Sharon Coyle was a roly-poly not so little girl.
Big for her age (5), in fact easily the biggest in the class (including boys).
She had a round moon sort of face framed by mousy brown ringlets, and piggy little eyes.
She wasn't pretty. She wasn't clever. She wasn't funny. 
 
I didnt fancy her at all, nor I am certain, she me.
But for some reason, for the first year or so of my school days we became pretty much inseperable friends.
 
During class we had to sit apart, but each break and lunch time we would quickly seek each other out, and then head over to our corner of the playground.

As I recall we didnt do very much once we got there, other than stand & watch the other kids running around playing. We were just comfortably 'hanging out'. The biggest girl in the lower infants with one of the smallest boys. I guess we made an 'interesting pair'.
 
A pyschoanalyst could probably read all sorts of freudian stuff into it;
 
'Clearly Myles you were an insecure child in what you perceived to be an unfamiliar hostile environment/situation seeking maternal security in the form of a chubby girl who could offer you some form of care and protection..' or such like.
 
I have no idea, but I dont think that was it at all. We just kind of liked one another, and in the hulaballoo of the playground I think the fact that neither of us felt compelled to join in us gave us some sort of solidarity. And of course neither of us had any idea that there was anything 'wrong' with our relationship.
 
But one day that all changed.
The Dinner Ladies had had enough.
 
Miss Whitfield, was a scrawny spinster bat of a woman with owl glasses and a hairnet. She had long pointy jabby fingers, which she used for just that. She would jab you into line.

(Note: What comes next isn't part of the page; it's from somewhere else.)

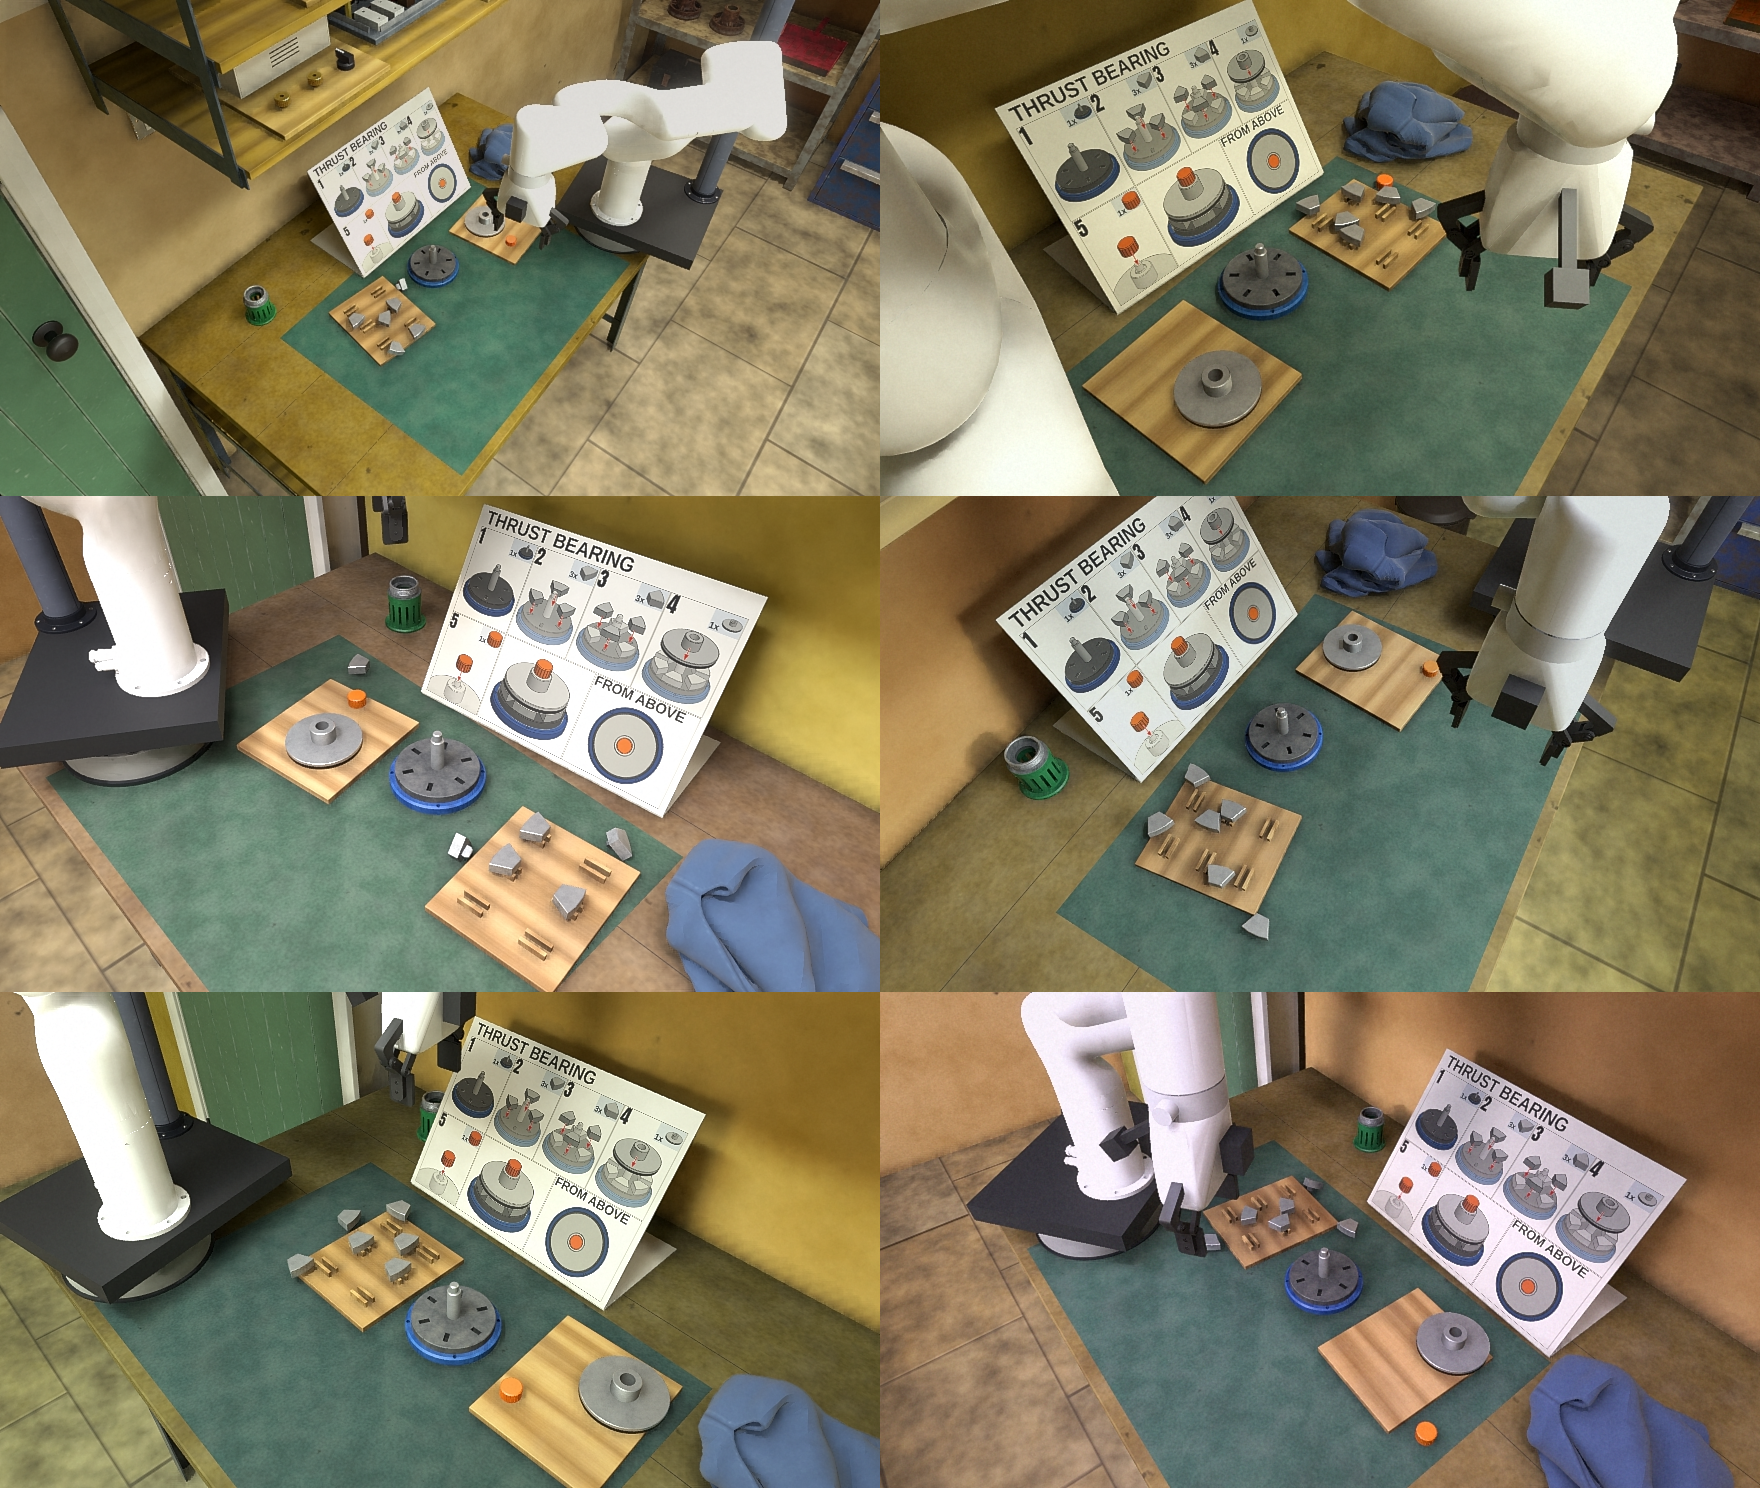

Her sidekick was Mrs Pemberton, who was as wide as her partner was tall, but basically nice. I suppose they were a kind of good cop/bad cop combination as dinner lady partnerships go.
 
So Sharon Coyle and I, were sitting in our usual corner doing our usual watching everyone else run about stuff. 
The next thing Miss Whitfield was quite literally in my face. And jabbing me;
 
'Why are you two always sat here?'
You should be playing with the boys'
 
Then she turned to Sharon, and jabbed her.
'And you should go and play with the girls..' 
 
We looked at each other, and then up at Miss Whitfield. Who looked back at both of us for a few more seconds.
before jabbing me again. "Go on! Off you go!"
 
I stood up. 
 
Mrs Pemberton was hovering behind Miss Whitfield, and gave me a sort of half encouraging smile.
 
"The boys are playing football"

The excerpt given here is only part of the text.